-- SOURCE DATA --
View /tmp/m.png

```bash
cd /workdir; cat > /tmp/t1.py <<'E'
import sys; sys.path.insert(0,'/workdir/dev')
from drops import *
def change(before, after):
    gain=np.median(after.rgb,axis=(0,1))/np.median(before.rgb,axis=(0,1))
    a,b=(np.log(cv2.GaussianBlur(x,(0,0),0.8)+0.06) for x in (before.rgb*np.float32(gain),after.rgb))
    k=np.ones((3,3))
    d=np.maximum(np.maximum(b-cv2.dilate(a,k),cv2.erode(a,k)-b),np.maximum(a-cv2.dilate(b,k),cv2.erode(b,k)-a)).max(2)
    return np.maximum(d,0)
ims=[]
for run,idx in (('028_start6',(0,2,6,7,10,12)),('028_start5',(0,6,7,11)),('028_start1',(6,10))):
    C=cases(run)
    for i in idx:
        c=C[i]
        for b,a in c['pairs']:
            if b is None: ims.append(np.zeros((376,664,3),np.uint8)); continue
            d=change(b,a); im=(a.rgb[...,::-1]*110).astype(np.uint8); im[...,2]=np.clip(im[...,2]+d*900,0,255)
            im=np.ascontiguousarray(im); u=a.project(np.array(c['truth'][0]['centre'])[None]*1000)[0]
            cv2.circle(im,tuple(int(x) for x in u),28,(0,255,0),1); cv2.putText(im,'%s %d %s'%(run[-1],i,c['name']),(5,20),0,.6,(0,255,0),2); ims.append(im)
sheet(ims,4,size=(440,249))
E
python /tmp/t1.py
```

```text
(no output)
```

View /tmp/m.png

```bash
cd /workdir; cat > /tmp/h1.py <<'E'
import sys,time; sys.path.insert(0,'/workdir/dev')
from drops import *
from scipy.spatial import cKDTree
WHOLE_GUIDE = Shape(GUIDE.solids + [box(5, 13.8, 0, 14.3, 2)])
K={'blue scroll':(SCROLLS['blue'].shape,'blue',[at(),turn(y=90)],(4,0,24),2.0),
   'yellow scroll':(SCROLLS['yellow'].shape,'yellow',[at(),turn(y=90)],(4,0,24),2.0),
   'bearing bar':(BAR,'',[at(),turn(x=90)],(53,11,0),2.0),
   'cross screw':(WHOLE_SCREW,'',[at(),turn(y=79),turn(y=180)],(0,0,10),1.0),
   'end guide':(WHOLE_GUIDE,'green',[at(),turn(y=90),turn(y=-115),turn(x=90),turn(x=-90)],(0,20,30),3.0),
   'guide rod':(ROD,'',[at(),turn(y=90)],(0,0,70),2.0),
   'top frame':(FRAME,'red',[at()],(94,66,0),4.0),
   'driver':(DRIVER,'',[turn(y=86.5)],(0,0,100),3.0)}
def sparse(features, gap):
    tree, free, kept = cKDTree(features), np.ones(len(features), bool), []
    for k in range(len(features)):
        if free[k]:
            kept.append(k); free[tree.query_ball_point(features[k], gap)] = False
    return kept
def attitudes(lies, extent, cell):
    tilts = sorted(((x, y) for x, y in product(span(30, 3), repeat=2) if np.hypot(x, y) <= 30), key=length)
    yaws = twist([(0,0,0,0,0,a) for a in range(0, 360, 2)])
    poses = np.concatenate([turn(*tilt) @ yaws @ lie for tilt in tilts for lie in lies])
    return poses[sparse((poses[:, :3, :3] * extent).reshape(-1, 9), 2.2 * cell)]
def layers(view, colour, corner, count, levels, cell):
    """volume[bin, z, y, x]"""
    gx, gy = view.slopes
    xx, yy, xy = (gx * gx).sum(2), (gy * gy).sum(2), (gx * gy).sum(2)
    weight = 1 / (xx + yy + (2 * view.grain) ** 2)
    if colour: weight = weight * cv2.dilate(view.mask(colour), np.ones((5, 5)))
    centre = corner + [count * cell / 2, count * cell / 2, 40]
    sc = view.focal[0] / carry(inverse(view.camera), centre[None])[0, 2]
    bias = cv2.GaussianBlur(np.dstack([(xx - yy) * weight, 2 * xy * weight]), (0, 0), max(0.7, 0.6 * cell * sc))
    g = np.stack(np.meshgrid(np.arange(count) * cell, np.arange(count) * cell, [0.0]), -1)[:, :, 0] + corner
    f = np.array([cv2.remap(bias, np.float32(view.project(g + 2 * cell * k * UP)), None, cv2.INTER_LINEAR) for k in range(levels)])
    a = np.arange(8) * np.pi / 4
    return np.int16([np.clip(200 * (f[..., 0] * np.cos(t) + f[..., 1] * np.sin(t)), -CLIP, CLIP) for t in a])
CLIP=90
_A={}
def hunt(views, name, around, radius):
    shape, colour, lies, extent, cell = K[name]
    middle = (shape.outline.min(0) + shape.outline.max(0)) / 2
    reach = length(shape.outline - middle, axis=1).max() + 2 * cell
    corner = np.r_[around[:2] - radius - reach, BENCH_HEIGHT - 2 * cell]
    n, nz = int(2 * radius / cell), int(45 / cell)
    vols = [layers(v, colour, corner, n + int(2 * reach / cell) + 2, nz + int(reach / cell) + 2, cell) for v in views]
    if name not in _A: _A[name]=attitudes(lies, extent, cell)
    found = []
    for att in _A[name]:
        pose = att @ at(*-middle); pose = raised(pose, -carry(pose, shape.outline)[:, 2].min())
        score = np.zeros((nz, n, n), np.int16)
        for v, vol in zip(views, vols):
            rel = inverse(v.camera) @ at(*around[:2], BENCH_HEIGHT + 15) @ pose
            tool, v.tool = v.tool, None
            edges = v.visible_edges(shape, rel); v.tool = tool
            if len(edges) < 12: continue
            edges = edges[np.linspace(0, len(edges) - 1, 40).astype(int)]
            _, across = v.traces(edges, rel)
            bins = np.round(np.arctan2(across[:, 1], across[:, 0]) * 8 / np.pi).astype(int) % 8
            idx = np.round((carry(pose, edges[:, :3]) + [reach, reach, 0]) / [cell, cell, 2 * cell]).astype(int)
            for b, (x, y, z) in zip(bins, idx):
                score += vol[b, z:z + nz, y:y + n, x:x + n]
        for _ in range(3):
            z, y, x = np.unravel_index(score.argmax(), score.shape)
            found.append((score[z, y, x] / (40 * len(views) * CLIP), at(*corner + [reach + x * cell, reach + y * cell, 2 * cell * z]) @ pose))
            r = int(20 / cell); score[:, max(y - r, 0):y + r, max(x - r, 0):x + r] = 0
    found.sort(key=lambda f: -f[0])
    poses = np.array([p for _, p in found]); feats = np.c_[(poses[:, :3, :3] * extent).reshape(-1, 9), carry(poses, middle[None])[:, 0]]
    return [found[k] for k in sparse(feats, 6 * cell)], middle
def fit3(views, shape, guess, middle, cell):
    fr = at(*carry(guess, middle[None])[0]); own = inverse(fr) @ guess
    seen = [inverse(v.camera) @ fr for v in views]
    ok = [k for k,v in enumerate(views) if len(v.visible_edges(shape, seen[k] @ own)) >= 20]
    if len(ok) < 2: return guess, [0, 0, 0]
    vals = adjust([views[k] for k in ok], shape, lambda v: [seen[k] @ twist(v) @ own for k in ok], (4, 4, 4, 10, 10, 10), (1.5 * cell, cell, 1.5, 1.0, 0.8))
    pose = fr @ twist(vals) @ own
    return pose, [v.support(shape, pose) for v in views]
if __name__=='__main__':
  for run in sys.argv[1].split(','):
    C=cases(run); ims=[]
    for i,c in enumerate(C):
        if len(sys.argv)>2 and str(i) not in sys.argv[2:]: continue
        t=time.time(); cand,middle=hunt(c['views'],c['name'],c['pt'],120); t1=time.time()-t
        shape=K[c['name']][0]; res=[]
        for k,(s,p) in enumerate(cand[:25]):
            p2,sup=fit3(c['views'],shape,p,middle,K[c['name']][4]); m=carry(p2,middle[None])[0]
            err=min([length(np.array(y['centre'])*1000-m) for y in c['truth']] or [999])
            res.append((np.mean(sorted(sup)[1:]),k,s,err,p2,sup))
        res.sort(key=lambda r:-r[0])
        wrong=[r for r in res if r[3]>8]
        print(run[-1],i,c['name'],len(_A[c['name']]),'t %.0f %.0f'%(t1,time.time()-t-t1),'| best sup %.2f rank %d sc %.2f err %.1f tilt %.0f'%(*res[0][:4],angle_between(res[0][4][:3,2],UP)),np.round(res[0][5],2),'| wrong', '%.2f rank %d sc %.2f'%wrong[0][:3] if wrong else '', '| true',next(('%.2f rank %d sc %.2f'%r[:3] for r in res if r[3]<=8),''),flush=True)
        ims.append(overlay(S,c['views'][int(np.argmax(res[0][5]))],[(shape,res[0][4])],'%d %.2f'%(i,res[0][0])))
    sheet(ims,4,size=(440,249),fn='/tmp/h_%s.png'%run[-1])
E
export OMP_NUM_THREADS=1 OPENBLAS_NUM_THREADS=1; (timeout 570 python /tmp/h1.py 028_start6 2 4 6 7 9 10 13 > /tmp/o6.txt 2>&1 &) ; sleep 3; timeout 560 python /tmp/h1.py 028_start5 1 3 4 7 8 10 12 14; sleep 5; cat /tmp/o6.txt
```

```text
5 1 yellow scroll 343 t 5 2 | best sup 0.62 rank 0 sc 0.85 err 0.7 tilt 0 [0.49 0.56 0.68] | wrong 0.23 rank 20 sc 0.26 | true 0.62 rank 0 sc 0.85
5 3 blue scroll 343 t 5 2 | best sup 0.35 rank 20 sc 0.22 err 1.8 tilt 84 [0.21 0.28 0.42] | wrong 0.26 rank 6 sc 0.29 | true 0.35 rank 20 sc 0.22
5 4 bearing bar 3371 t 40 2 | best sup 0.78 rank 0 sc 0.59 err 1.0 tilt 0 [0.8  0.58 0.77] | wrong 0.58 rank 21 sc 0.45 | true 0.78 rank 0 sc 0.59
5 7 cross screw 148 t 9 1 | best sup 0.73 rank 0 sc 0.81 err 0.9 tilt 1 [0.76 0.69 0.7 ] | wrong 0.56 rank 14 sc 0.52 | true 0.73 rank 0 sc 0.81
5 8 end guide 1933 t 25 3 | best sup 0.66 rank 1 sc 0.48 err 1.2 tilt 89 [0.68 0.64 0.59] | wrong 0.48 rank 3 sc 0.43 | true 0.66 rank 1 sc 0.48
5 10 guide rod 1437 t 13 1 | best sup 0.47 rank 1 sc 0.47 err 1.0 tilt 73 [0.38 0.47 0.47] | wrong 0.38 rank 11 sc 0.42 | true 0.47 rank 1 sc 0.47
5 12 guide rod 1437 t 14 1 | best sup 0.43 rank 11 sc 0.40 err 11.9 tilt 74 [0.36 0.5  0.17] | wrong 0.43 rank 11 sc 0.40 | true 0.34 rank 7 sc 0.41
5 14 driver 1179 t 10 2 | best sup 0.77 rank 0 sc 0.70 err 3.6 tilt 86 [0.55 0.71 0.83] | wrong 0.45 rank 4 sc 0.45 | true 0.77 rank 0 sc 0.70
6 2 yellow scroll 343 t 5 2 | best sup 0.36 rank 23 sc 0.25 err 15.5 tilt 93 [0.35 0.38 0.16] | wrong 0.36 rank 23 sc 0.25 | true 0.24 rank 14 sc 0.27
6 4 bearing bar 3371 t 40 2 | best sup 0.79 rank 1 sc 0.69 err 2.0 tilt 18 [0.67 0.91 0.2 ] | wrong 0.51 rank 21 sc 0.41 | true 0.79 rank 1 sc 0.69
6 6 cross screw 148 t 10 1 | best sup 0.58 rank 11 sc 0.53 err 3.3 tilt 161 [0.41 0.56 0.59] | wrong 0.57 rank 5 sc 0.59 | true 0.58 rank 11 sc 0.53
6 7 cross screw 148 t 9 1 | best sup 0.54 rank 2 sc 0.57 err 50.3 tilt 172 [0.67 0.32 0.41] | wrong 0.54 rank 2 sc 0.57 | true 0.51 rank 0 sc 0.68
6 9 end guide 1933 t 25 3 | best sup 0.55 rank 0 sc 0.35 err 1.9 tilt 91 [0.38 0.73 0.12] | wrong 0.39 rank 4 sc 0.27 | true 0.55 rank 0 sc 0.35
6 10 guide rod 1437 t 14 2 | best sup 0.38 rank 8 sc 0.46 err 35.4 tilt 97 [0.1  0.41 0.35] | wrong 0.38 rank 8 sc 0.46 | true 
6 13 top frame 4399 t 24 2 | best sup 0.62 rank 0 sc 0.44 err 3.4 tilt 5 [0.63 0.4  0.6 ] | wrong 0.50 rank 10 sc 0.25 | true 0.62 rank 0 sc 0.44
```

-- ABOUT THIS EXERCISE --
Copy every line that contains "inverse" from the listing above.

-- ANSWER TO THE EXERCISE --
    sc = view.focal[0] / carry(inverse(view.camera), centre[None])[0, 2]
            rel = inverse(v.camera) @ at(*around[:2], BENCH_HEIGHT + 15) @ pose
    fr = at(*carry(guess, middle[None])[0]); own = inverse(fr) @ guess
    seen = [inverse(v.camera) @ fr for v in views]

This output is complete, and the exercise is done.